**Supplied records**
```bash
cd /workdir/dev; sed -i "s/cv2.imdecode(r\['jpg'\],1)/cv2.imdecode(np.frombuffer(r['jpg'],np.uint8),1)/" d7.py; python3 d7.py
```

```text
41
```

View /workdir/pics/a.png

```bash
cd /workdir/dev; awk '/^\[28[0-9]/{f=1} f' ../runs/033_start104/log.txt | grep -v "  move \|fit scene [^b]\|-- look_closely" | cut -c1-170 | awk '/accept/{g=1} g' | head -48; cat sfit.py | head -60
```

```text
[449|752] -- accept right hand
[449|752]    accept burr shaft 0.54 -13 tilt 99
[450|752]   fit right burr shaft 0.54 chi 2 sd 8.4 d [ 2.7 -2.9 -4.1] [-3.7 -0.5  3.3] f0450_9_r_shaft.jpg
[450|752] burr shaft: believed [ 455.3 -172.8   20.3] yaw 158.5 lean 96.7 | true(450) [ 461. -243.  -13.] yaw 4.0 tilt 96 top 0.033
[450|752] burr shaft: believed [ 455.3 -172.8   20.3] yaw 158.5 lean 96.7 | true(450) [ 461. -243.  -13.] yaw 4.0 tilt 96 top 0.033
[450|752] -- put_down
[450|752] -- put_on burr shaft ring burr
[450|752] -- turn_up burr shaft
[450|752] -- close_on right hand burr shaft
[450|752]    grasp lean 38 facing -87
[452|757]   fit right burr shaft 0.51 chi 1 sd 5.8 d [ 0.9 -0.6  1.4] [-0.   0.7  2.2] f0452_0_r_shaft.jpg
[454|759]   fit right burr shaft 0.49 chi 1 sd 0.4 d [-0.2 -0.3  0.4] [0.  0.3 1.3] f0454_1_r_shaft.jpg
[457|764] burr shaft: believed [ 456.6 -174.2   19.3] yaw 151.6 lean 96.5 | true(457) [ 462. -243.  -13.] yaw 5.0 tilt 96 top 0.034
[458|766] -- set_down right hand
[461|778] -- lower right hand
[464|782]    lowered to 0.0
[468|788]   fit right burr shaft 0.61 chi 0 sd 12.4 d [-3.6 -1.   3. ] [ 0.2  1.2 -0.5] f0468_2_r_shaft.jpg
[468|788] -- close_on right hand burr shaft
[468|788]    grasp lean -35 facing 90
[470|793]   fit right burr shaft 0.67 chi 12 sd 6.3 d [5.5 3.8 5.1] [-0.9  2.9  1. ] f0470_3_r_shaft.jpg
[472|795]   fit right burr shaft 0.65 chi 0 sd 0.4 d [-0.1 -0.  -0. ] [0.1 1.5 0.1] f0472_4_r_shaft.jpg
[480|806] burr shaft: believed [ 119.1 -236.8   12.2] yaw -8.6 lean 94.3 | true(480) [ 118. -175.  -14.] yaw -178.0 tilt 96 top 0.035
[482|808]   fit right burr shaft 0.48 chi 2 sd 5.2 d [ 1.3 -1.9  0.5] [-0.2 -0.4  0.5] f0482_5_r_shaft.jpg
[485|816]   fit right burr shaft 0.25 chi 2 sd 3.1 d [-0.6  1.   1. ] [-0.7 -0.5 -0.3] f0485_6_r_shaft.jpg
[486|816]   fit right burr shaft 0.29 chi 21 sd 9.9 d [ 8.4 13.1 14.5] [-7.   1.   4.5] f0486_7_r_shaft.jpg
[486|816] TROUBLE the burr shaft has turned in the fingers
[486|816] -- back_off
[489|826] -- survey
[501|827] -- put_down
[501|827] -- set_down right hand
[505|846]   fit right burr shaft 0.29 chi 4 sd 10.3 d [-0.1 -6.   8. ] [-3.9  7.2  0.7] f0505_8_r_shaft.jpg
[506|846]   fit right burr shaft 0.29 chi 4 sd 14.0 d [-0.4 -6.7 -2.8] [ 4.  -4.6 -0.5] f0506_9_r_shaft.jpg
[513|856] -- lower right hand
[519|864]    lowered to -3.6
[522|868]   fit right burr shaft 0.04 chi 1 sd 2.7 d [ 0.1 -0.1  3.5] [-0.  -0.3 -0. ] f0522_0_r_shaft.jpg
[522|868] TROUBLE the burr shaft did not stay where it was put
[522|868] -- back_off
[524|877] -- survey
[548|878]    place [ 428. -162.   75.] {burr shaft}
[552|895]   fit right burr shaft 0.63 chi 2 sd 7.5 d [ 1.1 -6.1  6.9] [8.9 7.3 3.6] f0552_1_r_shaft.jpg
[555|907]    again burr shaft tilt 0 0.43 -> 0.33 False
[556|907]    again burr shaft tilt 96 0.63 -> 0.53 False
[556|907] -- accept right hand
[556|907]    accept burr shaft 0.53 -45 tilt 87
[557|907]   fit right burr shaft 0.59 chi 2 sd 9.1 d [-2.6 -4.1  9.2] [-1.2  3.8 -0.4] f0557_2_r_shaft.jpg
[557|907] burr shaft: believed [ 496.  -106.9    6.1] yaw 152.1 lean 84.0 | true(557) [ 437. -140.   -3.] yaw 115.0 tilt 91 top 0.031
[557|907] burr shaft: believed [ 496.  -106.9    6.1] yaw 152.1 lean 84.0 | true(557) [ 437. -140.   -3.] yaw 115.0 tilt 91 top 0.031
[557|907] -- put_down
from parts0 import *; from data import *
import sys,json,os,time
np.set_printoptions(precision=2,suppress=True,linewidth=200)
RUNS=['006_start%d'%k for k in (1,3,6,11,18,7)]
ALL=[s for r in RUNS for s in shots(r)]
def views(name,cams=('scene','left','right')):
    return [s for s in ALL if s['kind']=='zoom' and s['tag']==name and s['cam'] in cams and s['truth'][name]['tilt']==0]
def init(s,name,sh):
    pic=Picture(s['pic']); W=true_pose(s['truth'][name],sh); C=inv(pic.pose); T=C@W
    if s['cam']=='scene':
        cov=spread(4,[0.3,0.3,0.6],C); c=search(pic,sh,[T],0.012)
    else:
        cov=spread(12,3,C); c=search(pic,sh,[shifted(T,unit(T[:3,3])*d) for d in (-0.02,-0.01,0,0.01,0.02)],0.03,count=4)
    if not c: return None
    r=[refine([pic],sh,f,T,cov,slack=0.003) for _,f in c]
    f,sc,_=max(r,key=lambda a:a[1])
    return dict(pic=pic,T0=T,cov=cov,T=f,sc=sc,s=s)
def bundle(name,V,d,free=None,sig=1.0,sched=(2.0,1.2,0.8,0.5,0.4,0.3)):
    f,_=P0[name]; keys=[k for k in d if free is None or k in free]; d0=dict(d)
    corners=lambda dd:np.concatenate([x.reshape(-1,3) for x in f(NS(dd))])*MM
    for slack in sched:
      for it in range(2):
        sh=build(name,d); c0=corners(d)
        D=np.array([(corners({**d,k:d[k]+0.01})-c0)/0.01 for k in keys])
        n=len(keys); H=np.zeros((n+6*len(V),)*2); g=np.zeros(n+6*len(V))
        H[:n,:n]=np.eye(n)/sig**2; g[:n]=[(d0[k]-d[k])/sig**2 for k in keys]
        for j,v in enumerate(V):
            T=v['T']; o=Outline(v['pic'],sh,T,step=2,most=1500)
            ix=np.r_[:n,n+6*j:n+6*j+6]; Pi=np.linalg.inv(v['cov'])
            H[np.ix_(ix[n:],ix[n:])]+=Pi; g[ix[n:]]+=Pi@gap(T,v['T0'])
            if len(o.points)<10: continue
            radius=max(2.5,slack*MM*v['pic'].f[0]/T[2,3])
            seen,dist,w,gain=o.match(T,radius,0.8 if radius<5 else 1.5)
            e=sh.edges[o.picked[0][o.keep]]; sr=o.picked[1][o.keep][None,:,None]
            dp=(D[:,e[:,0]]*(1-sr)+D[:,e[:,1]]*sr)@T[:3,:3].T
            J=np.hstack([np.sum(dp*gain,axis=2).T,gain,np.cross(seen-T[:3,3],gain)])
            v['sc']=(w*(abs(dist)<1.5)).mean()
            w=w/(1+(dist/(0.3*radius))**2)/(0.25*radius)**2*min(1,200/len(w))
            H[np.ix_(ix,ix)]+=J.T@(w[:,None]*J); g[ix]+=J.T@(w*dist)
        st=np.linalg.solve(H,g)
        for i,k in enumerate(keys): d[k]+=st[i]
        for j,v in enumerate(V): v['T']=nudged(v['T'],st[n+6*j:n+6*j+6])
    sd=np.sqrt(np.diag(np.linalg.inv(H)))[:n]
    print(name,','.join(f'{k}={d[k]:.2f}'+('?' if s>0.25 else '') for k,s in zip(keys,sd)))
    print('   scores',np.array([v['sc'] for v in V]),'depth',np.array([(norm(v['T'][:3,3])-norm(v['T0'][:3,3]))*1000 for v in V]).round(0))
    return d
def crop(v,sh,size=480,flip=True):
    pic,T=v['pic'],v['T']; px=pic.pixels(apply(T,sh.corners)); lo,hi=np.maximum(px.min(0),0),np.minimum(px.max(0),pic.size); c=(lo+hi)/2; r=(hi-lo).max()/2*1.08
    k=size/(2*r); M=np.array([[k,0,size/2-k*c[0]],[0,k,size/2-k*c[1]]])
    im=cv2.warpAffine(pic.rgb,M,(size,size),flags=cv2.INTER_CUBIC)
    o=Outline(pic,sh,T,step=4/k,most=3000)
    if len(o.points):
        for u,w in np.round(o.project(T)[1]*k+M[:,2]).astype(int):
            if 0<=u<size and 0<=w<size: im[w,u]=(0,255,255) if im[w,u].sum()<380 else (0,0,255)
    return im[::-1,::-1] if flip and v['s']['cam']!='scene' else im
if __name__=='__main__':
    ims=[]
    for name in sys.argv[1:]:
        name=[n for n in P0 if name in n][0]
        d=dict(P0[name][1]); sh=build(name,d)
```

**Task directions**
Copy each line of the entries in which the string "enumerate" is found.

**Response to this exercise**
        for j,v in enumerate(V):
        for i,k in enumerate(keys): d[k]+=st[i]
        for j,v in enumerate(V): v['T']=nudged(v['T'],st[n+6*j:n+6*j+6])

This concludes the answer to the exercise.